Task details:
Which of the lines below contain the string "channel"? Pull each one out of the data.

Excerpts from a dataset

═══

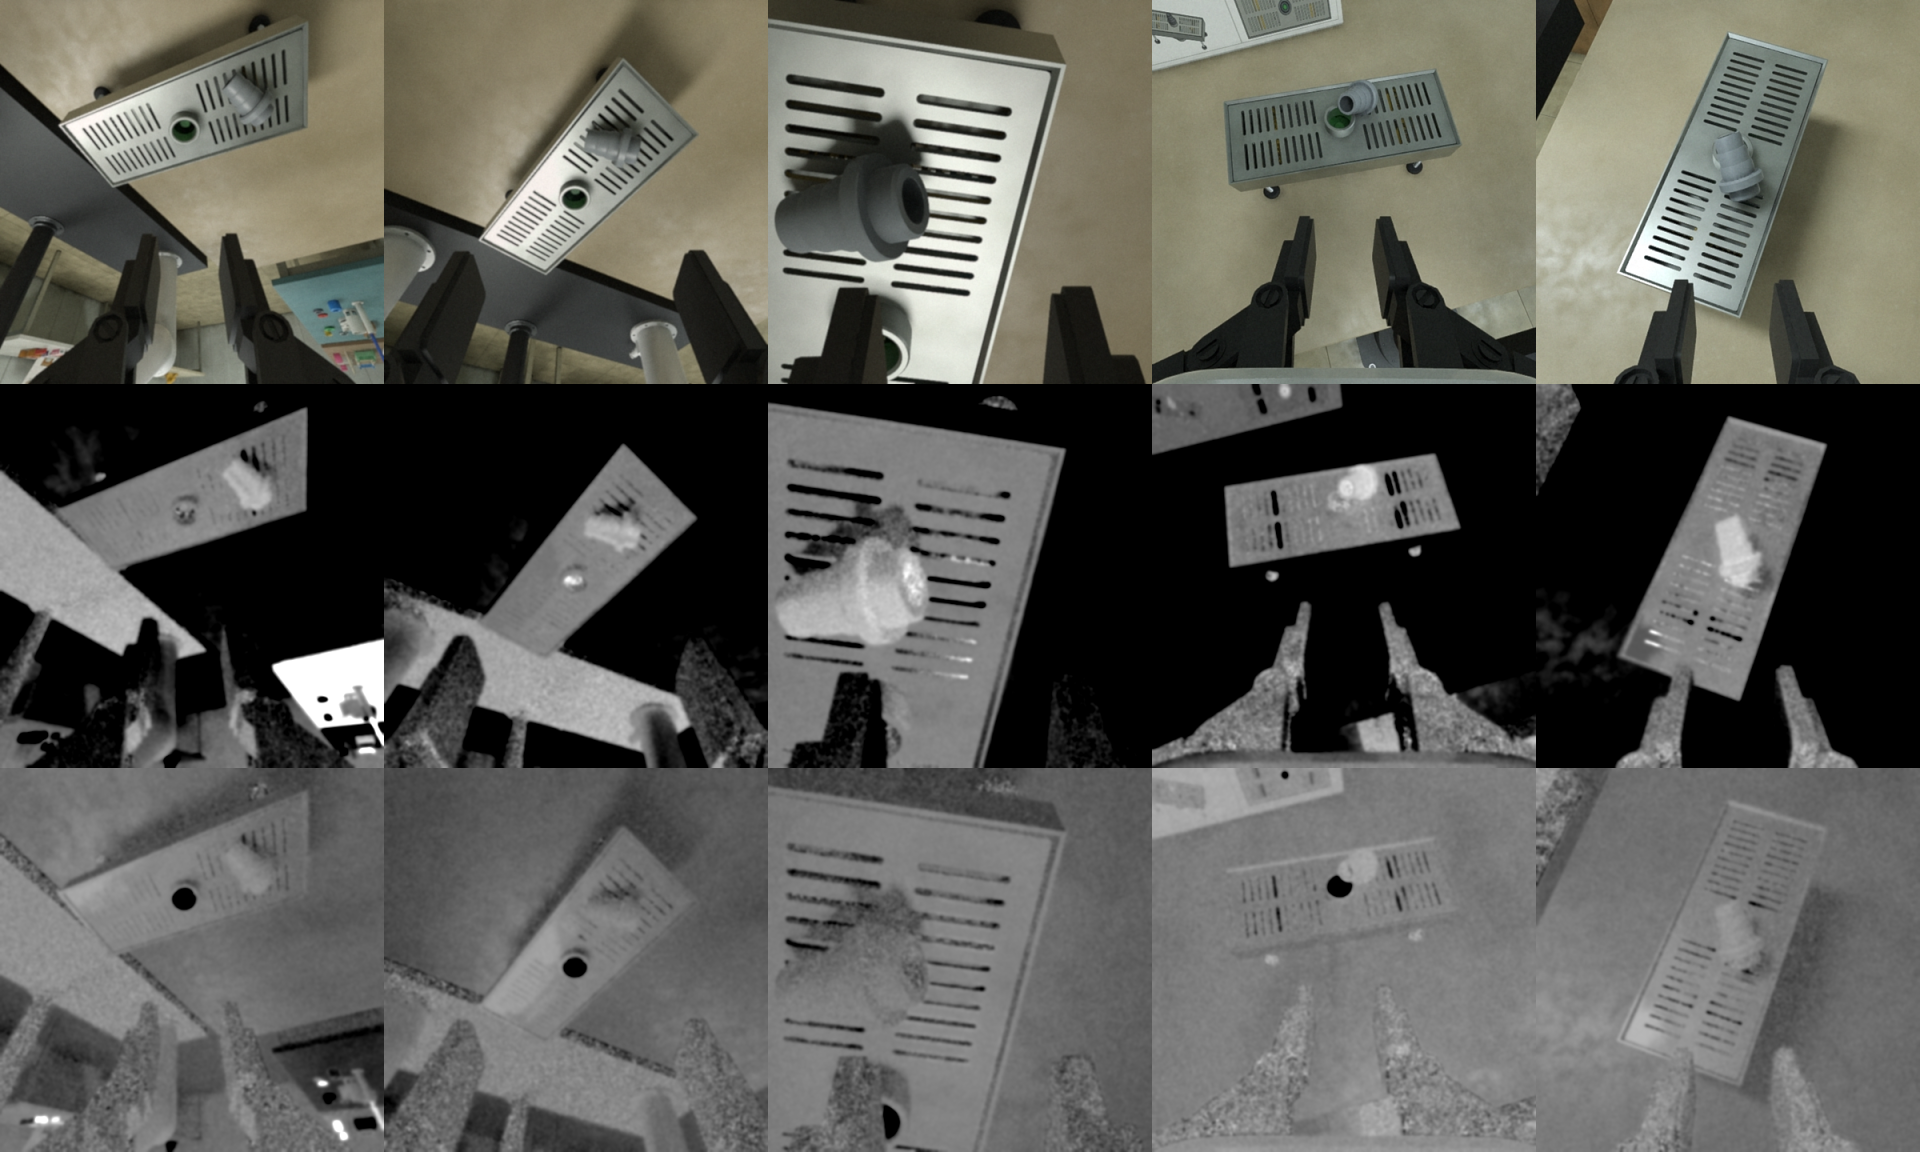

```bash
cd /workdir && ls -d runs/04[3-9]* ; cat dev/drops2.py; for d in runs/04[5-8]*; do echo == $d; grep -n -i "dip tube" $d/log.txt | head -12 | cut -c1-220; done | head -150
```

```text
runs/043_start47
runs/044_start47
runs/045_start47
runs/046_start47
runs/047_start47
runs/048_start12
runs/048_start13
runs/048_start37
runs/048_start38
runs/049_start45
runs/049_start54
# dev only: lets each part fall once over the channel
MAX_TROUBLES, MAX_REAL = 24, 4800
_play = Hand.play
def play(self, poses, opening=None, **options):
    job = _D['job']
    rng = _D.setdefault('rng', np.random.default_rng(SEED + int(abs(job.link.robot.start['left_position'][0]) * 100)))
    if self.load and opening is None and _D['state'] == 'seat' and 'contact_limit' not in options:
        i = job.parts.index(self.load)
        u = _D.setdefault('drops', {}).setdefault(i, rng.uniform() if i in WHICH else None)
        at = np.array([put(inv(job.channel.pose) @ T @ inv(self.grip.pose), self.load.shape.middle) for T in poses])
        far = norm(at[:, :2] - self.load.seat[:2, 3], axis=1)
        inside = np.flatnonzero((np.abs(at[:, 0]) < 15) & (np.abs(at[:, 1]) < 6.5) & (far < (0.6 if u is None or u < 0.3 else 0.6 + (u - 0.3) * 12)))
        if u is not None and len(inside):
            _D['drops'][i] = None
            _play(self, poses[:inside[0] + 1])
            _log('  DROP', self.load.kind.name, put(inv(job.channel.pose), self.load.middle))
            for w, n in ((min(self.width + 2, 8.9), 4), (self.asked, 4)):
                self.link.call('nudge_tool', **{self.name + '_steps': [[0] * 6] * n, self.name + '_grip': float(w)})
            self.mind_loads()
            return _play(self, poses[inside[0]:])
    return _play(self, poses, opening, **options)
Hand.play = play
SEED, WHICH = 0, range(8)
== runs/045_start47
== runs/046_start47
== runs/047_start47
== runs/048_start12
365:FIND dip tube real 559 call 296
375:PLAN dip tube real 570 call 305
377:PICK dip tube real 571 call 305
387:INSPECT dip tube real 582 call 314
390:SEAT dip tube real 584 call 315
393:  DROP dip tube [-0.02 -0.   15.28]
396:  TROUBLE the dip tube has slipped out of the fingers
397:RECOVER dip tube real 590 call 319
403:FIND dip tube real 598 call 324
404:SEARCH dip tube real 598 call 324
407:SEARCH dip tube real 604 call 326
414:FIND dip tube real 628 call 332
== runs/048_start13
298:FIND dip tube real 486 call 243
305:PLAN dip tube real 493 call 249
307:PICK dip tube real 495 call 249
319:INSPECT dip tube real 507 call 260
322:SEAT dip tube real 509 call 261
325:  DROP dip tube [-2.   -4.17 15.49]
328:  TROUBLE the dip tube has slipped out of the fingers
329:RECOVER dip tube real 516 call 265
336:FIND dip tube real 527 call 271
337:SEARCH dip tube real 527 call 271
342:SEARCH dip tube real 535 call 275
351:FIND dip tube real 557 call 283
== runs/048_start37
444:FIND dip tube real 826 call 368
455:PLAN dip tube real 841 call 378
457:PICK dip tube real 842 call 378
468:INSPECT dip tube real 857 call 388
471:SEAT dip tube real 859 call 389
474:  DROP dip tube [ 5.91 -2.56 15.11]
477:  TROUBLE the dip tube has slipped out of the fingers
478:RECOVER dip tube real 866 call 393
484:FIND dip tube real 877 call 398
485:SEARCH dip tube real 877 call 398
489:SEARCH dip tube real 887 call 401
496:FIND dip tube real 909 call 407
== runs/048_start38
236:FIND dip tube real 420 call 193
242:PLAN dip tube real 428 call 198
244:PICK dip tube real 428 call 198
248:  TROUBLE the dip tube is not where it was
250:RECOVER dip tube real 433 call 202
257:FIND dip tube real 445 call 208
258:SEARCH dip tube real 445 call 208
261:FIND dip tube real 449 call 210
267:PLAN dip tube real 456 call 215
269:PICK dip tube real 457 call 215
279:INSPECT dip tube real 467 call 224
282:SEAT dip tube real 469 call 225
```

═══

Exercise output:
# dev only: lets each part fall once over the channel
        at = np.array([put(inv(job.channel.pose) @ T @ inv(self.grip.pose), self.load.shape.middle) for T in poses])
            _log('  DROP', self.load.kind.name, put(inv(job.channel.pose), self.load.middle))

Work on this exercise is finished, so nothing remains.